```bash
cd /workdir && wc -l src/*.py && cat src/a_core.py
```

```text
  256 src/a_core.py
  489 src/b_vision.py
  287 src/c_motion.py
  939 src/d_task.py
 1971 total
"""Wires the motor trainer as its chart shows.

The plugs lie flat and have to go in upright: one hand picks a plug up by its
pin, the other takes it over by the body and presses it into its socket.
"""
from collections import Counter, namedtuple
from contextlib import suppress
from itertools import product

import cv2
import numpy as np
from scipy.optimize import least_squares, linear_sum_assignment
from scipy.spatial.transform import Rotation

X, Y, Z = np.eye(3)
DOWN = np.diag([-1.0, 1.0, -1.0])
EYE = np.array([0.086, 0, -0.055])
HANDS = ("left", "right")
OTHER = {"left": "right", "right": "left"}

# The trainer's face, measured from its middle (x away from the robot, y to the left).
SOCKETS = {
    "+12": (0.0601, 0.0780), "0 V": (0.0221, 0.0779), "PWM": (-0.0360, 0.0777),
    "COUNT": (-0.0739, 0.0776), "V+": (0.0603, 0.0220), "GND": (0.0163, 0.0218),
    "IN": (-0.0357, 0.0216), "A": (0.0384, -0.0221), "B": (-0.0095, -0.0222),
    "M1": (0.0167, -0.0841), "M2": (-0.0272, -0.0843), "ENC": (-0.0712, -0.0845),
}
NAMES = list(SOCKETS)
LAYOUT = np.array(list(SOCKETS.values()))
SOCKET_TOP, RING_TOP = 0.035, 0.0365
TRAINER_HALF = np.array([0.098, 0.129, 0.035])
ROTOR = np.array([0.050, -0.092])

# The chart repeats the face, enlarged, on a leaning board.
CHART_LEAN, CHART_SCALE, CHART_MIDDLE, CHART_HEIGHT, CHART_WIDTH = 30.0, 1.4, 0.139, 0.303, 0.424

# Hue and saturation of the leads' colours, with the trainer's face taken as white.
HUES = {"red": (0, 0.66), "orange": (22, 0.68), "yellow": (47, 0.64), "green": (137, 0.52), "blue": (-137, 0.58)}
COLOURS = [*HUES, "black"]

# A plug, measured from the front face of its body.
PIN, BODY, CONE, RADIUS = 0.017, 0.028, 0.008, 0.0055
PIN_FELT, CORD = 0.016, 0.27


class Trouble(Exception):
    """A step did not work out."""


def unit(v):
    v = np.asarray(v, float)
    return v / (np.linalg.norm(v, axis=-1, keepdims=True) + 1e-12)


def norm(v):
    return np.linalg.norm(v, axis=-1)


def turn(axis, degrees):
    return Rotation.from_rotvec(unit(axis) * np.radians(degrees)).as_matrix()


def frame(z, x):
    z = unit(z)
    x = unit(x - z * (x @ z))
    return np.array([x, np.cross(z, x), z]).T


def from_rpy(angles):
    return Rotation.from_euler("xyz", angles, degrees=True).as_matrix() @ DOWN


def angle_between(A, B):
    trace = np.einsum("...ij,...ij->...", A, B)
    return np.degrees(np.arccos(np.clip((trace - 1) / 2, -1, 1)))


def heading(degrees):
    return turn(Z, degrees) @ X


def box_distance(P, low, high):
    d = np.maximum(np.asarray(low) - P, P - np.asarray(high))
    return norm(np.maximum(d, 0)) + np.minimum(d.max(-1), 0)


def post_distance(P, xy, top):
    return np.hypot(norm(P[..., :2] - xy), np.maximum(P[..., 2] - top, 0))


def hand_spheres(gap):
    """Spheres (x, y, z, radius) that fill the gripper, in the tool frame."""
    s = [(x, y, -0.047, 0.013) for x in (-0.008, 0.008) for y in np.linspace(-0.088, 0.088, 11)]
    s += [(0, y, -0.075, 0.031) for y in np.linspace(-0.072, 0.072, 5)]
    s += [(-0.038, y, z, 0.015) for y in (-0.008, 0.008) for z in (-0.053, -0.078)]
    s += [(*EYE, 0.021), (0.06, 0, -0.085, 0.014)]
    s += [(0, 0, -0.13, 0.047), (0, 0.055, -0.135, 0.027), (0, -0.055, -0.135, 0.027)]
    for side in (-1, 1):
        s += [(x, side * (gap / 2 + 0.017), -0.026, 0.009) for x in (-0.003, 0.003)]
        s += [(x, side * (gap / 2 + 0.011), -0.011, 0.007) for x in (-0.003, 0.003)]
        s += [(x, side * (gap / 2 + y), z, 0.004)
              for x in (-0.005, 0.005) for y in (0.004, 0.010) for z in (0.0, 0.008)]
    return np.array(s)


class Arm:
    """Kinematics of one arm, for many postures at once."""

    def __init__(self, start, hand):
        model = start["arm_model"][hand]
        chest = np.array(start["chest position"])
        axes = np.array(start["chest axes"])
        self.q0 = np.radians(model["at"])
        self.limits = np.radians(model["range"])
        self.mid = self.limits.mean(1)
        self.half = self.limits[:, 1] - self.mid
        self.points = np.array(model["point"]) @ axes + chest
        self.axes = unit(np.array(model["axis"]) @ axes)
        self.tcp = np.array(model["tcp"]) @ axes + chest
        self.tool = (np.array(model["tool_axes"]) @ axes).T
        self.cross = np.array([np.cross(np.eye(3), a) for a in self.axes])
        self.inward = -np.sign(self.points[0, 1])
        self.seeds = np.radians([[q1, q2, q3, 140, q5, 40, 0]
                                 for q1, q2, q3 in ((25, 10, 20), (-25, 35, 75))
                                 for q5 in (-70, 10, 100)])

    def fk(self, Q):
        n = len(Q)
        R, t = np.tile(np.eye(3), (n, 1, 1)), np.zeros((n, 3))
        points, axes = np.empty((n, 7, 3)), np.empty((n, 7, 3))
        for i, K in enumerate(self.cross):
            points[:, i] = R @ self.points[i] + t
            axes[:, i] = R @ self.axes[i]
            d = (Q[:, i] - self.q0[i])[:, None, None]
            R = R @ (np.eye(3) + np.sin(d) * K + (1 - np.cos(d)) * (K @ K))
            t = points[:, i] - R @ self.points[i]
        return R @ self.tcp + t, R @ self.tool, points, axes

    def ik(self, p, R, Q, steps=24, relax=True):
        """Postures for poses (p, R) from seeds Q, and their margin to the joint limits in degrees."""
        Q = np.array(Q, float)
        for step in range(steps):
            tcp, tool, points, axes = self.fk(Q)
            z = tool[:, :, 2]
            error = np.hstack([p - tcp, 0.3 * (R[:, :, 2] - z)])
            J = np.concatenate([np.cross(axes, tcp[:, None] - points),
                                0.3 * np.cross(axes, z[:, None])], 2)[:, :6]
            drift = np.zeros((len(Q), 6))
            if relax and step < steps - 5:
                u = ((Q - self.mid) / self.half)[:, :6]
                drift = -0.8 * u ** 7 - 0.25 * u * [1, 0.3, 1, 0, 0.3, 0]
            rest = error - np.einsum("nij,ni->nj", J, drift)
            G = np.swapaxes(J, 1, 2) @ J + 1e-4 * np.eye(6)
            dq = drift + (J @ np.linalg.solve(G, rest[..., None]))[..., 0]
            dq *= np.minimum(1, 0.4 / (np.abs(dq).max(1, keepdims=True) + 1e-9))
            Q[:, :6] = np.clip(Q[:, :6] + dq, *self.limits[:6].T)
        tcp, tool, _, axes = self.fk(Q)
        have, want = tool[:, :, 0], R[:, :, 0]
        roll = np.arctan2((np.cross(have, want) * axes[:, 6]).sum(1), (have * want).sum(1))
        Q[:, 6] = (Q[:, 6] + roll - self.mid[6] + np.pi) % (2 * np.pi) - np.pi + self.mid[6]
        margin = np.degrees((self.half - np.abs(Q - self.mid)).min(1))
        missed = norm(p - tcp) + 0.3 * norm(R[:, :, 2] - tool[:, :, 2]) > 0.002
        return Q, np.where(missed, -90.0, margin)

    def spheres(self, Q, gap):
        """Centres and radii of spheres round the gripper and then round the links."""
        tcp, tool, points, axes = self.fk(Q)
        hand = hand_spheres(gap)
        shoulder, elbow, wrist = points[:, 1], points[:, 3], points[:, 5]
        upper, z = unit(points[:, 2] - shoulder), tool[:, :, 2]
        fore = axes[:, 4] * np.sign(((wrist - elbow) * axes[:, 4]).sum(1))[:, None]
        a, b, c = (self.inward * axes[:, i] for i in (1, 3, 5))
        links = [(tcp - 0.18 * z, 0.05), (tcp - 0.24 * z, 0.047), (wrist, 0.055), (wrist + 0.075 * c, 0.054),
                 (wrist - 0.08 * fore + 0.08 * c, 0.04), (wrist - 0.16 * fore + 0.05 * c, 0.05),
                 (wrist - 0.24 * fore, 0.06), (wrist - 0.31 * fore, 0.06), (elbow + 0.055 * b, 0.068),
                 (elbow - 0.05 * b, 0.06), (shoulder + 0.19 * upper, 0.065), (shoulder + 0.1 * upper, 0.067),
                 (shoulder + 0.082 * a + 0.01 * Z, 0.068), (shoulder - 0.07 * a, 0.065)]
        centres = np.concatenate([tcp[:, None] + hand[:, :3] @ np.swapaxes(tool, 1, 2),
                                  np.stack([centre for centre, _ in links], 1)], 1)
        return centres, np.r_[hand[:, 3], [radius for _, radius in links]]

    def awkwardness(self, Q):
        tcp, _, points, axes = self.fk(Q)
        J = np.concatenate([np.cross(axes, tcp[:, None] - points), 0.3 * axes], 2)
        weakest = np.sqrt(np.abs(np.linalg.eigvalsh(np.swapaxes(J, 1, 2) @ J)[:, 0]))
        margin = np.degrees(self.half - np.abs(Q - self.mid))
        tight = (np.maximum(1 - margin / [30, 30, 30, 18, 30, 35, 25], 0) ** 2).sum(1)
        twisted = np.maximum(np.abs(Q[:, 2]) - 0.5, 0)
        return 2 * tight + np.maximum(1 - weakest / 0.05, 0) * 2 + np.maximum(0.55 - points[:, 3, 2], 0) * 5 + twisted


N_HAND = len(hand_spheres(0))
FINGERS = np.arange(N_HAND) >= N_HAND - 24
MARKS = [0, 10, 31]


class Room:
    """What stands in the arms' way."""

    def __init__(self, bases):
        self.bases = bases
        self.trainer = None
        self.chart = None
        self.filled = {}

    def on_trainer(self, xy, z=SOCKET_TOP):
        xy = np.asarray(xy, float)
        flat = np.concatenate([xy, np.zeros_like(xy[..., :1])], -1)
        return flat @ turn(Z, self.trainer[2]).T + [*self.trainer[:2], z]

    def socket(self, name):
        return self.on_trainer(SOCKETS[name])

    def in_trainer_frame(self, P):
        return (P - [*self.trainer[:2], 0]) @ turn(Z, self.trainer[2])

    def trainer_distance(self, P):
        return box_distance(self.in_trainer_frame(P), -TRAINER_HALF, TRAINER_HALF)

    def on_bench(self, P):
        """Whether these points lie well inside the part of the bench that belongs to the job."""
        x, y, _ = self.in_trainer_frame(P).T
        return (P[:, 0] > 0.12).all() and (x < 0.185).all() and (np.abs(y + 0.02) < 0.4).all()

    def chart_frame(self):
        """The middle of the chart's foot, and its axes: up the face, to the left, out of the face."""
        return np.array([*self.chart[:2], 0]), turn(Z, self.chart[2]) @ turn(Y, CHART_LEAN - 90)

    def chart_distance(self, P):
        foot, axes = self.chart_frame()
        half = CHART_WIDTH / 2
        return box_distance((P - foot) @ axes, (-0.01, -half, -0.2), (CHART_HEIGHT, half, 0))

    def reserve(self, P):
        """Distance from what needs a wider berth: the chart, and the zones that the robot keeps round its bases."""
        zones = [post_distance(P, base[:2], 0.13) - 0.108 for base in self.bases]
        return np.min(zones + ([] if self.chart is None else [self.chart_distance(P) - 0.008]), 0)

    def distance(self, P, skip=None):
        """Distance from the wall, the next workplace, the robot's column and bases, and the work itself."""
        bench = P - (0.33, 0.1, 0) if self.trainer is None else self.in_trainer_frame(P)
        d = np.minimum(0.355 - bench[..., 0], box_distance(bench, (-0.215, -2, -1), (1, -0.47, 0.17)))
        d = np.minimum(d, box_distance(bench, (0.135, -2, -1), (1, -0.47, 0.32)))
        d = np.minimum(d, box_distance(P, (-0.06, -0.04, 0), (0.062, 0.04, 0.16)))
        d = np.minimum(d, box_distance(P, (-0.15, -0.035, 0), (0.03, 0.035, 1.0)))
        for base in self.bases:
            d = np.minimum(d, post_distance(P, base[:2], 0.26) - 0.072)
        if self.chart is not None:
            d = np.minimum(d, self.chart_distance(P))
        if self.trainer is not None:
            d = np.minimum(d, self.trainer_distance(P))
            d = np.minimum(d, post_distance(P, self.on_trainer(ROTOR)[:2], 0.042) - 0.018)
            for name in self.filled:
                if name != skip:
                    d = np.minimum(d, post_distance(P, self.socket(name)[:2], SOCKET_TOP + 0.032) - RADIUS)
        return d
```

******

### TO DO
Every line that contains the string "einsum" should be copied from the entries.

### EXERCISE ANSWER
    trace = np.einsum("...ij,...ij->...", A, B)
            rest = error - np.einsum("nij,ni->nj", J, drift)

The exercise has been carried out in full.